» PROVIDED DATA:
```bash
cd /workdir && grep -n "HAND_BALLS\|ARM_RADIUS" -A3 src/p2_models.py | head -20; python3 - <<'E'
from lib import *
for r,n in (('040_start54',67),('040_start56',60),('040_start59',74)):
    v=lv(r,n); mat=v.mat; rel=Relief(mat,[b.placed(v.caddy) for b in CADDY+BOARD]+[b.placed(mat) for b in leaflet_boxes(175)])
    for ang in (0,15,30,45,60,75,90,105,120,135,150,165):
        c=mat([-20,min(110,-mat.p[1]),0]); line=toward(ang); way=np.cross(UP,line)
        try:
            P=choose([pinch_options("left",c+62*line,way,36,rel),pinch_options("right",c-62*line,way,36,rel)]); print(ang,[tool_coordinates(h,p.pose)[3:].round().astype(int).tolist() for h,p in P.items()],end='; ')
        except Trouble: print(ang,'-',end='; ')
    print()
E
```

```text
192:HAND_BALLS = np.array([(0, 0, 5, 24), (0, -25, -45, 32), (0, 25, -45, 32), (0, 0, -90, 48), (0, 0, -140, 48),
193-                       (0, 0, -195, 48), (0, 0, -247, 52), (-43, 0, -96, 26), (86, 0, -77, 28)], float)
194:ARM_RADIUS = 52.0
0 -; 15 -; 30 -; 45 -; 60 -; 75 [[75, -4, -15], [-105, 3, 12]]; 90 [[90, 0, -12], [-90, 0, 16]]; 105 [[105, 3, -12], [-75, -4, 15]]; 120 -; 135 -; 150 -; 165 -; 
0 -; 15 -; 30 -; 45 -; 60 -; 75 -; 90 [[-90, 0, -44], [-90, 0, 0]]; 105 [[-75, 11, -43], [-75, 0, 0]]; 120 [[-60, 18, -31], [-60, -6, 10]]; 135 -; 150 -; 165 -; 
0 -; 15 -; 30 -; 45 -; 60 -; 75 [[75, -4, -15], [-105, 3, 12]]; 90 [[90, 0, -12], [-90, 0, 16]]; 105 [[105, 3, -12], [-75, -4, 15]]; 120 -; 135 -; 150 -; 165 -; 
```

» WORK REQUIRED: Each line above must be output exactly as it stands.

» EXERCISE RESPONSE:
```bash
cd /workdir && grep -n "HAND_BALLS\|ARM_RADIUS" -A3 src/p2_models.py | head -20; python3 - <<'E'
from lib import *
for r,n in (('040_start54',67),('040_start56',60),('040_start59',74)):
    v=lv(r,n); mat=v.mat; rel=Relief(mat,[b.placed(v.caddy) for b in CADDY+BOARD]+[b.placed(mat) for b in leaflet_boxes(175)])
    for ang in (0,15,30,45,60,75,90,105,120,135,150,165):
        c=mat([-20,min(110,-mat.p[1]),0]); line=toward(ang); way=np.cross(UP,line)
        try:
            P=choose([pinch_options("left",c+62*line,way,36,rel),pinch_options("right",c-62*line,way,36,rel)]); print(ang,[tool_coordinates(h,p.pose)[3:].round().astype(int).tolist() for h,p in P.items()],end='; ')
        except Trouble: print(ang,'-',end='; ')
    print()
E
```

```text
192:HAND_BALLS = np.array([(0, 0, 5, 24), (0, -25, -45, 32), (0, 25, -45, 32), (0, 0, -90, 48), (0, 0, -140, 48),
193-                       (0, 0, -195, 48), (0, 0, -247, 52), (-43, 0, -96, 26), (86, 0, -77, 28)], float)
194:ARM_RADIUS = 52.0
0 -; 15 -; 30 -; 45 -; 60 -; 75 [[75, -4, -15], [-105, 3, 12]]; 90 [[90, 0, -12], [-90, 0, 16]]; 105 [[105, 3, -12], [-75, -4, 15]]; 120 -; 135 -; 150 -; 165 -; 
0 -; 15 -; 30 -; 45 -; 60 -; 75 -; 90 [[-90, 0, -44], [-90, 0, 0]]; 105 [[-75, 11, -43], [-75, 0, 0]]; 120 [[-60, 18, -31], [-60, -6, 10]]; 135 -; 150 -; 165 -; 
0 -; 15 -; 30 -; 45 -; 60 -; 75 [[75, -4, -15], [-105, 3, 12]]; 90 [[90, 0, -12], [-90, 0, 16]]; 105 [[105, 3, -12], [-75, -4, 15]]; 120 -; 135 -; 150 -; 165 -; 
```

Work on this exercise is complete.